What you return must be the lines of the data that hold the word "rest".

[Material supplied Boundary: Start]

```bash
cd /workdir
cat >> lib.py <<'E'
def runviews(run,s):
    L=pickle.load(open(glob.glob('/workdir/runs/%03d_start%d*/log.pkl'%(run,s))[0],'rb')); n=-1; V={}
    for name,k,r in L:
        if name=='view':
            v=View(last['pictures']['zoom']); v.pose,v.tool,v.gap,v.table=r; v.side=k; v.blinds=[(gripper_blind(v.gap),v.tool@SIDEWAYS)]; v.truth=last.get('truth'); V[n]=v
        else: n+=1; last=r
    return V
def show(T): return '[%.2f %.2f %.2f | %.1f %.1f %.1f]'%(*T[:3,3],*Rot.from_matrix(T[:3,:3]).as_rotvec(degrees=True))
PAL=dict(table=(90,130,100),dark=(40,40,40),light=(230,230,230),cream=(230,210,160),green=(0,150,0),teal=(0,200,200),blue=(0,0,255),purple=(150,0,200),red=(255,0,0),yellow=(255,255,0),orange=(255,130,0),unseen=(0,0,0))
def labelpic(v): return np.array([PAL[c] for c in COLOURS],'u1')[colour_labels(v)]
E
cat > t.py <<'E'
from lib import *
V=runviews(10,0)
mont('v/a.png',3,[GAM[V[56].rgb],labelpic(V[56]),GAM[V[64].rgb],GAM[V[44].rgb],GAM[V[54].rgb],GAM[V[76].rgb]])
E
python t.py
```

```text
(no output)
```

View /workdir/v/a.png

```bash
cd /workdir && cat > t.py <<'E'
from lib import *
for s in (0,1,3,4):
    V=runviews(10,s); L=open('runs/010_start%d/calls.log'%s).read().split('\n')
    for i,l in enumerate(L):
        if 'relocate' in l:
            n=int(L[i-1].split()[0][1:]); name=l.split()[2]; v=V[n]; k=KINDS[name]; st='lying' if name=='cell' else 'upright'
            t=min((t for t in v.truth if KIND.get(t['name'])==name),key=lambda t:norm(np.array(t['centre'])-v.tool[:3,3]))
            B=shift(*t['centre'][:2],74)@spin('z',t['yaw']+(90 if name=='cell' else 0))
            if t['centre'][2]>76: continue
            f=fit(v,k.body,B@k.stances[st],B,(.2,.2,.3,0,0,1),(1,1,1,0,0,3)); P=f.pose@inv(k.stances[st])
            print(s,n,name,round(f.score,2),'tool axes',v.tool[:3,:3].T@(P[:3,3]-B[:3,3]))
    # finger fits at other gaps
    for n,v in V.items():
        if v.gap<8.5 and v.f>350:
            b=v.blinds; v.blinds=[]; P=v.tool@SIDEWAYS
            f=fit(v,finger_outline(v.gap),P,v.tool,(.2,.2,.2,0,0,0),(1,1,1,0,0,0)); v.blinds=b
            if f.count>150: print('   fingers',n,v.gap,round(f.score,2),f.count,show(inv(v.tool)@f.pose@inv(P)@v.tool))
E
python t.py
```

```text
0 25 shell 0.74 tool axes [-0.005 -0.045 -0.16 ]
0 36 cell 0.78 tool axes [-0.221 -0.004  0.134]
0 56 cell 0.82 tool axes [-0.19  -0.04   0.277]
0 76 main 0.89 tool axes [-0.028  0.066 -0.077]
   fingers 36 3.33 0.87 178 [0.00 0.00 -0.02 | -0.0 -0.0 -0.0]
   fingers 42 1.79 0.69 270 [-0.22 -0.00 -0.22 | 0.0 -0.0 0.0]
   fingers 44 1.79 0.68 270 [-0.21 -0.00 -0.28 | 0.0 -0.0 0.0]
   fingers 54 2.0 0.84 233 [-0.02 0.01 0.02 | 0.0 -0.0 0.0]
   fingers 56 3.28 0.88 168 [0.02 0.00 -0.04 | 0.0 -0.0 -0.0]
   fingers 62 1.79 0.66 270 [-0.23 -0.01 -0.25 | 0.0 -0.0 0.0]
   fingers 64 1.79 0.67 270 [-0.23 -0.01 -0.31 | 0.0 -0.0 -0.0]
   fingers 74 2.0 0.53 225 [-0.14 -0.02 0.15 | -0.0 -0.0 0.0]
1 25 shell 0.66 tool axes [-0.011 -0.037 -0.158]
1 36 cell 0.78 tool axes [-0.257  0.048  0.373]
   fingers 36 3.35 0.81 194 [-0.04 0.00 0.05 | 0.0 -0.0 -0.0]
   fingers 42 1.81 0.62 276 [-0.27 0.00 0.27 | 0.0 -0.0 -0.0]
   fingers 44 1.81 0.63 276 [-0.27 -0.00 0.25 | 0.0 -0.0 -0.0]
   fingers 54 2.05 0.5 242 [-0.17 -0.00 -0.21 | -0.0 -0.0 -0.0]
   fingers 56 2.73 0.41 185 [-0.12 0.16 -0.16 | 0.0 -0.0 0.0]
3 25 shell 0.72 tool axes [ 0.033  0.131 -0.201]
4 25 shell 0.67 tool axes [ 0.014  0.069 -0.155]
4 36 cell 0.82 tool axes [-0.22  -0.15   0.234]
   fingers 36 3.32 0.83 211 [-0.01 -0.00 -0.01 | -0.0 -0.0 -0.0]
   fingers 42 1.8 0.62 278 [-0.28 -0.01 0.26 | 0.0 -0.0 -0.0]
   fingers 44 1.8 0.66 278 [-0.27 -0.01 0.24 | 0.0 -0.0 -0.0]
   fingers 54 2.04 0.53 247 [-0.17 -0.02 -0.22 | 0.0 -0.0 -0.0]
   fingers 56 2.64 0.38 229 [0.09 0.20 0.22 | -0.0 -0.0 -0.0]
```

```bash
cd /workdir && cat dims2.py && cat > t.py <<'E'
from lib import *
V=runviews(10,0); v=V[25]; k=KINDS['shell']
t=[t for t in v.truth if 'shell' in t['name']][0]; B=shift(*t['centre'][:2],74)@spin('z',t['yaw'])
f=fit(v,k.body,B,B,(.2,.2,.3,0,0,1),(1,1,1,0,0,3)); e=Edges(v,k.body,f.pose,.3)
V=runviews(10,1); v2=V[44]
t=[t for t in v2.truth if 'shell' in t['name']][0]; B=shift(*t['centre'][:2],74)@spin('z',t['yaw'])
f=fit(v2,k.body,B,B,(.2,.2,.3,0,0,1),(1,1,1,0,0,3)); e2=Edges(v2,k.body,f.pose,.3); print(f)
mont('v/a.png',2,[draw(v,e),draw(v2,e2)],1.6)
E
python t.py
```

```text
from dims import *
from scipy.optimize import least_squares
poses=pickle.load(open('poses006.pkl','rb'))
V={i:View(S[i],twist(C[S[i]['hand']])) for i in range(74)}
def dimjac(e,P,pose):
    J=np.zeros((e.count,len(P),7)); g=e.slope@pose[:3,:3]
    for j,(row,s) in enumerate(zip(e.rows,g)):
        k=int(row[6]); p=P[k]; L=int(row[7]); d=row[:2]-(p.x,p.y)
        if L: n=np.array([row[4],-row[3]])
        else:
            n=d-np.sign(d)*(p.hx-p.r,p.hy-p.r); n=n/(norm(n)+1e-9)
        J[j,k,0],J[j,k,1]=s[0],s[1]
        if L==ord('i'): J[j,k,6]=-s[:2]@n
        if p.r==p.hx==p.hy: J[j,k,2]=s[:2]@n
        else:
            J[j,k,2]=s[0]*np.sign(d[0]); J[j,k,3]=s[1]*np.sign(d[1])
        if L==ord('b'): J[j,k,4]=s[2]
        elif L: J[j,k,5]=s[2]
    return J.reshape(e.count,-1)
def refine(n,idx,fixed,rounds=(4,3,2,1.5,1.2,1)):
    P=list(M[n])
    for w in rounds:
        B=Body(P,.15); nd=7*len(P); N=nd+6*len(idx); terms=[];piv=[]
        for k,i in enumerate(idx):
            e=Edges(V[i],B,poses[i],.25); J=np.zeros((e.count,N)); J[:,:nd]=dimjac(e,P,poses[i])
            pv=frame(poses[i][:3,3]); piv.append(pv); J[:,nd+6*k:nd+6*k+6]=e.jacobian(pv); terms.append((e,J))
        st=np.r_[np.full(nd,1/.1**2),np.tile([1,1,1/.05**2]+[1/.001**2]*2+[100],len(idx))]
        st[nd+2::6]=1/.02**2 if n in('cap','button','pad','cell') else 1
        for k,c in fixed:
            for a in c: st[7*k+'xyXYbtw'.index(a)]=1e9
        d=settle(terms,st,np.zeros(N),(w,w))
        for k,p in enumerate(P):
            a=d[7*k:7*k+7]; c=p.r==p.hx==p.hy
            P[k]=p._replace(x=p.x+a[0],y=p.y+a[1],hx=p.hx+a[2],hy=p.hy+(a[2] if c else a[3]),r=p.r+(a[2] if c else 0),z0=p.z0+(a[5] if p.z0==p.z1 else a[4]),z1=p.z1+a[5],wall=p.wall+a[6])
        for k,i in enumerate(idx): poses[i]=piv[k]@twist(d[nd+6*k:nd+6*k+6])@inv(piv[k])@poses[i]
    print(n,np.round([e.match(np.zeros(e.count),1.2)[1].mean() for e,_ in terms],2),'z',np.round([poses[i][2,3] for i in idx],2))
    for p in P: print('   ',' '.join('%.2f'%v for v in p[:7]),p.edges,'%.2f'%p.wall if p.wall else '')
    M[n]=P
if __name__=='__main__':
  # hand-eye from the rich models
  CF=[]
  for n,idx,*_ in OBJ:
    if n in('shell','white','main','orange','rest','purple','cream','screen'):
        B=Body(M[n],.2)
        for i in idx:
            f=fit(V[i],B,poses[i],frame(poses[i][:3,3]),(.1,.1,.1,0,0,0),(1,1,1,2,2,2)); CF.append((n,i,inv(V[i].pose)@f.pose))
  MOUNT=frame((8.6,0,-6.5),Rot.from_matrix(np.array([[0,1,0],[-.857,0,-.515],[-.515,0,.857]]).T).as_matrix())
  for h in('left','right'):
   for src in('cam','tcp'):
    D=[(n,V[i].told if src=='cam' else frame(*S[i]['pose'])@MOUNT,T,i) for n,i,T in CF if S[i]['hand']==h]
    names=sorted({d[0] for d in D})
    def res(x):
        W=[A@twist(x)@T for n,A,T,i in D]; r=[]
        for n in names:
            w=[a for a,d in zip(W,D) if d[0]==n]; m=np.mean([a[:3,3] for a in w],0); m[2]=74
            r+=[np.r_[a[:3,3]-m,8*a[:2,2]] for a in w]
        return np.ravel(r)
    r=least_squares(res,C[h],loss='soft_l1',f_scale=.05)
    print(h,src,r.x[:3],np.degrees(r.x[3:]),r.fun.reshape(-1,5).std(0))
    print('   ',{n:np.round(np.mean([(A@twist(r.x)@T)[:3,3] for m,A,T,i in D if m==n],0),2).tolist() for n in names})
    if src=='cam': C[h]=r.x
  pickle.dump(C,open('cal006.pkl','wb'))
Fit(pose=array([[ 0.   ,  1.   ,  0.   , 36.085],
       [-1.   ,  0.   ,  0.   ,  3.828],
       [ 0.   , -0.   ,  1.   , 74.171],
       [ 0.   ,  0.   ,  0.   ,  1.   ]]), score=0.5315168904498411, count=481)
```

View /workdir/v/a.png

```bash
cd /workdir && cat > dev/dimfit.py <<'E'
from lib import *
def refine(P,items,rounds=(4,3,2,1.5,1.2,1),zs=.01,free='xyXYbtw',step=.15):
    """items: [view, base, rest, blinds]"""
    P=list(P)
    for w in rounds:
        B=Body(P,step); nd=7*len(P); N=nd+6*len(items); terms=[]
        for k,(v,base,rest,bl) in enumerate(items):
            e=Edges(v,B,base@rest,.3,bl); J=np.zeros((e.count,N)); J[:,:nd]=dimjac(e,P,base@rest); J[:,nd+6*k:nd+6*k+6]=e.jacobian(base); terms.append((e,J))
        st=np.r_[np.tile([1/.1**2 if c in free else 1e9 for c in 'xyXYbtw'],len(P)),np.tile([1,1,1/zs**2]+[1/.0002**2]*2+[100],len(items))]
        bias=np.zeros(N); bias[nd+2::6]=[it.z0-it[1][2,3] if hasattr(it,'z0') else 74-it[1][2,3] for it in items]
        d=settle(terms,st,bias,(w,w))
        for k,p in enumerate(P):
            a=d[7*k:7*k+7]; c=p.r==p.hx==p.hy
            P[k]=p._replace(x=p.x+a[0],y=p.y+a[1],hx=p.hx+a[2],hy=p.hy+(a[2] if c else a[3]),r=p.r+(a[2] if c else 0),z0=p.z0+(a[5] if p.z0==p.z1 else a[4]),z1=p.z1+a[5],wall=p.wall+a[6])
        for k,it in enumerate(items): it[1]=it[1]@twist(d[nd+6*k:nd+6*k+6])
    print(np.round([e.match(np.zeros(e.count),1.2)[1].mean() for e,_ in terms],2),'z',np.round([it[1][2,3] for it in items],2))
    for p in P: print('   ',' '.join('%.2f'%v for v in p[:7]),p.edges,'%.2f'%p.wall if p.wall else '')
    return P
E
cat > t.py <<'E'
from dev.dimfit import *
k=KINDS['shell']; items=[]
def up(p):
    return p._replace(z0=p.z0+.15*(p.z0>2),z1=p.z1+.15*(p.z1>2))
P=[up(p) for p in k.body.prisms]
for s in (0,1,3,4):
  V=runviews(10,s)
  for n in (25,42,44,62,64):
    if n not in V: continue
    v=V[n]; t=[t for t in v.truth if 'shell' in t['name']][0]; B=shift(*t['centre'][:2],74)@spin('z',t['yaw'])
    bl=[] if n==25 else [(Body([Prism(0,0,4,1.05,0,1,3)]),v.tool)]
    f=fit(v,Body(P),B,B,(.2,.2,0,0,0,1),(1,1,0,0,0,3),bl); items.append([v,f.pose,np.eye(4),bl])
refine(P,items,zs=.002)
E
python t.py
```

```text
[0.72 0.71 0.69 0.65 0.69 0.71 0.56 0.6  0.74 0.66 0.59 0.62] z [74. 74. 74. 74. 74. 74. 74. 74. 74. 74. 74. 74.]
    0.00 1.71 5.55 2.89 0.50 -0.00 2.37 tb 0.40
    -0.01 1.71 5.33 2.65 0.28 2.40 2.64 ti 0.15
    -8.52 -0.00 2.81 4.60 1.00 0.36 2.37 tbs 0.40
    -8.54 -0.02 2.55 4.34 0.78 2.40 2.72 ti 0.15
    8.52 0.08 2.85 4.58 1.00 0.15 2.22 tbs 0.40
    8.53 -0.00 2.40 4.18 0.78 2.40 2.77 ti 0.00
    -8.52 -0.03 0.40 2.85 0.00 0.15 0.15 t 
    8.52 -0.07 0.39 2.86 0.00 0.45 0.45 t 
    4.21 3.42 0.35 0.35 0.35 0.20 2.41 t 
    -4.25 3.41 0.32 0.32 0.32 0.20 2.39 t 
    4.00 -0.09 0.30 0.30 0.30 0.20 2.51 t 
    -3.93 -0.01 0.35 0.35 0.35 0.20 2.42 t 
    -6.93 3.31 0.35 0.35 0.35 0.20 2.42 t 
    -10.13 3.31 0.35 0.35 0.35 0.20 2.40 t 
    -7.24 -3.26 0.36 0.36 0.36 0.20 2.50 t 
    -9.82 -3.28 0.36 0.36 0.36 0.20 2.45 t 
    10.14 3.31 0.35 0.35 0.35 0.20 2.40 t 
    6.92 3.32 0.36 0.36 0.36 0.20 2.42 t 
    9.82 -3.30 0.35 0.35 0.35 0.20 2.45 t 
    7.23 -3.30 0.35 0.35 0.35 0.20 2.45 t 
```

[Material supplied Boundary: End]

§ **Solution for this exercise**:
    if n in('shell','white','main','orange','rest','purple','cream','screen'):
    """items: [view, base, rest, blinds]"""
        for k,(v,base,rest,bl) in enumerate(items):
            e=Edges(v,B,base@rest,.3,bl); J=np.zeros((e.count,N)); J[:,:nd]=dimjac(e,P,base@rest); J[:,nd+6*k:nd+6*k+6]=e.jacobian(base); terms.append((e,J))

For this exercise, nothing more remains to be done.